Illustration:
ill. 5.30 a (set: 5.30)
Author:
Luo Gongliu (1916-2004) 罗工柳
Date:
1961 / 1962
Genre:
oil painting
Material:
scan, paper, colour; original source: oil painting
Source:
Luo Gongliu, Comrade Mao Zedong at Mount Jinggang, 1961/62, (DACHS 2009 New New Year Prints).
Keywords:
Mao Zedong, Mao portrait, Autumn Uprising, young Mao, mountains, clouds, Chinese landscape painting
Luo Lingguo: Comrade Mao Zedong at Mount Jinggang (Luo Lingguo: Mao Zedong tongzhi zai Jinggang shan 毛泽东同志在井冈山)
This oil painting by Luo Gongliu 罗工柳 (1916-2004) of 1961/62 shows a pensive Comrade Mao Zedong at Mount Jinggang 毛泽东同志在井冈山 to where he turned after the failed Autumn Uprising, awaiting the arrival of troupes under Zhu De and Chen Yi to join his forces. The young Mao is the central figure of this image, his strong and sturdy body is marked through dark clothing which contrasts sharply with the grey-and-white background. The only real colour in this picture is the red star on his Mao Cap and the red patches at the collar ends of his jacket, echoed several times in a few rather blurred reddish patches in the landscape. Mao’s greatness is, according to traditional painterly principles, echoed in the greatness of nature: the rolling mountain peaks (above and behind him, they look as if lifted from a classical Chinese painting), and the vastness of the rice paddies in front of which he sits, leisurely, on a rock, a pile of papers next to him, taking a short rest from studying, smoking. His eyes are directed straight and slightly upwards toward the left: he appears to look into the future.

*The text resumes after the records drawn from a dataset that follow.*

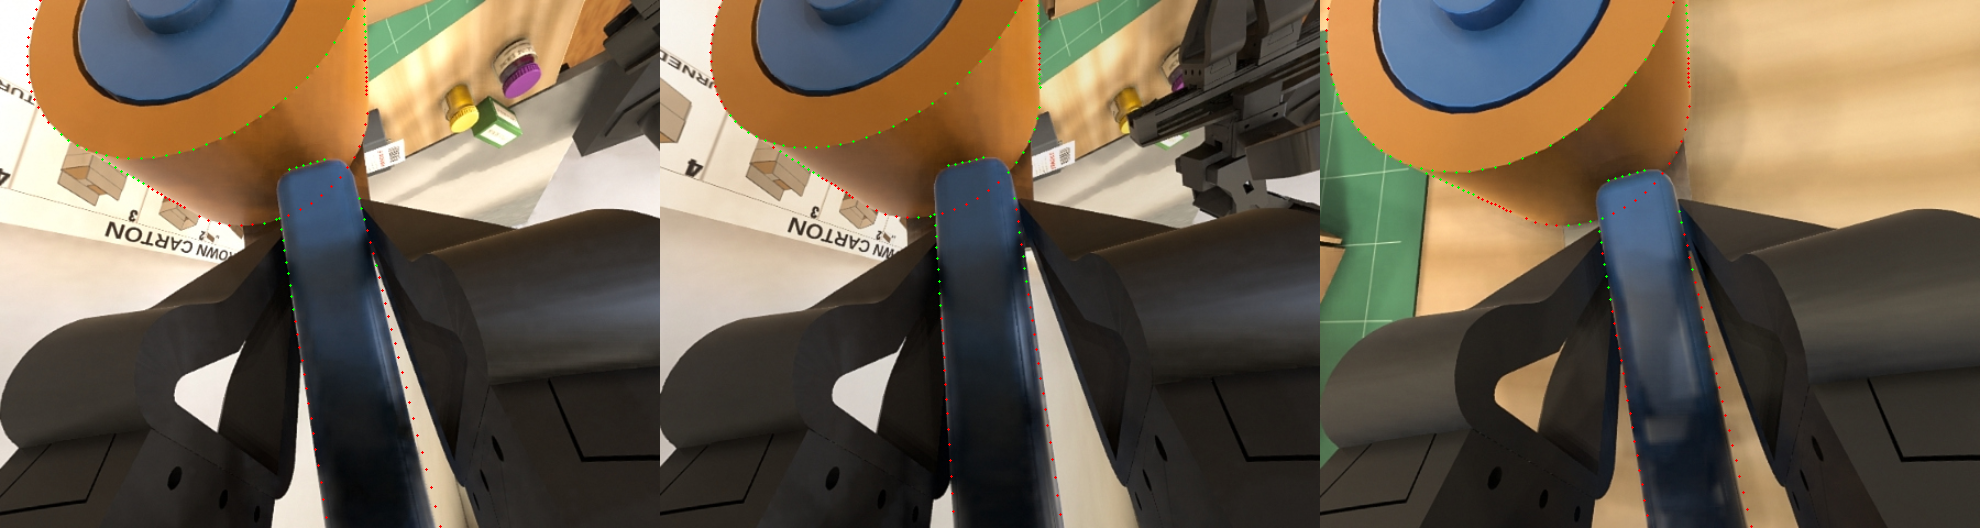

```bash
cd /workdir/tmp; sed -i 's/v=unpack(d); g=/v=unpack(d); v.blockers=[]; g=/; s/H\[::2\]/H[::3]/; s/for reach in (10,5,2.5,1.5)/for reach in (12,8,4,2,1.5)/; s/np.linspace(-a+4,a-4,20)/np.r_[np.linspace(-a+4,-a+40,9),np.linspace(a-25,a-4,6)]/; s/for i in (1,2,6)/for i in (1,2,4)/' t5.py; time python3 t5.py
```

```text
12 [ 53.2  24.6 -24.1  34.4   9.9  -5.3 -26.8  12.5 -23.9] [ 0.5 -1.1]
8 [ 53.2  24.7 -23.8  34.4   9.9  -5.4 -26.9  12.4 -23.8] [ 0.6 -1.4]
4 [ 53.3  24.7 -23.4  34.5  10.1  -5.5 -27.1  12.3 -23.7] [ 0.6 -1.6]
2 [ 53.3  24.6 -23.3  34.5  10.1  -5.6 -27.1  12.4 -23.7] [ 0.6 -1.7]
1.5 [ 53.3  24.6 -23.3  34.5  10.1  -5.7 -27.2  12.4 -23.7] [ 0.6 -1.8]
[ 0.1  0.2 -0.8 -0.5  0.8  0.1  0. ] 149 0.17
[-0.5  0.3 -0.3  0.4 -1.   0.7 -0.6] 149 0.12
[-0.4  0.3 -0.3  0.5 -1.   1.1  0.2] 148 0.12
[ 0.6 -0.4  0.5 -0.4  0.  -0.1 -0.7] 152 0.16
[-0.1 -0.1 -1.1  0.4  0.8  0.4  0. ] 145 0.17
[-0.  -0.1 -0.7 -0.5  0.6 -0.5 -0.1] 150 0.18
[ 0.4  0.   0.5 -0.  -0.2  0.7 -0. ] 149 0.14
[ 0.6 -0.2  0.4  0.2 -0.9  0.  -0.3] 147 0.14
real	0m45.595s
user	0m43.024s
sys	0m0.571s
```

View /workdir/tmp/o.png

This image has been praised for being a successful experiment in the sinicization of oil painting. Luo uses the longer, curved strokes from Chinese painting, not the large and squared brush strokes used in the Russian painting tradition also taught in China, and employs regular vertical dabs to suggest foliage, a technique taken from Chinese landscape painting. To the uneducated eye, the image may appear reminiscent of European pointillist traditions, too, which does make sense since Luo was trained under Lin Fengmian and his francophile faculty at the National Hangzhou Arts Academy (Andrews 1994:245-246).
Why is it that an image such as this one did not make it into the ranges of the propaganda posters or national exhibitions although Luo Gongliu had been one of the most respected artists in charge of attaining art work for the Central Museum of Revolutionary History in the 1950s and for the ten year anniversary of the foundation of the People’s Republic of China (Andrews 1998:228-229)?
Both in terms of colour and style, this piece can be considered unacceptable within the Cultural Revolution pantheon of correct artistic expression. The cool colours dominating the picture are out of the ordinary in Cultural Revolution style. Moreover, the faintly pointillistic, modernist brushwork, too, even if it can be explained with a reference to Chinese tradition as well (it is the “aristocratic” tradition of ink painting, after all) is not appreciated during the Cultural Revolution.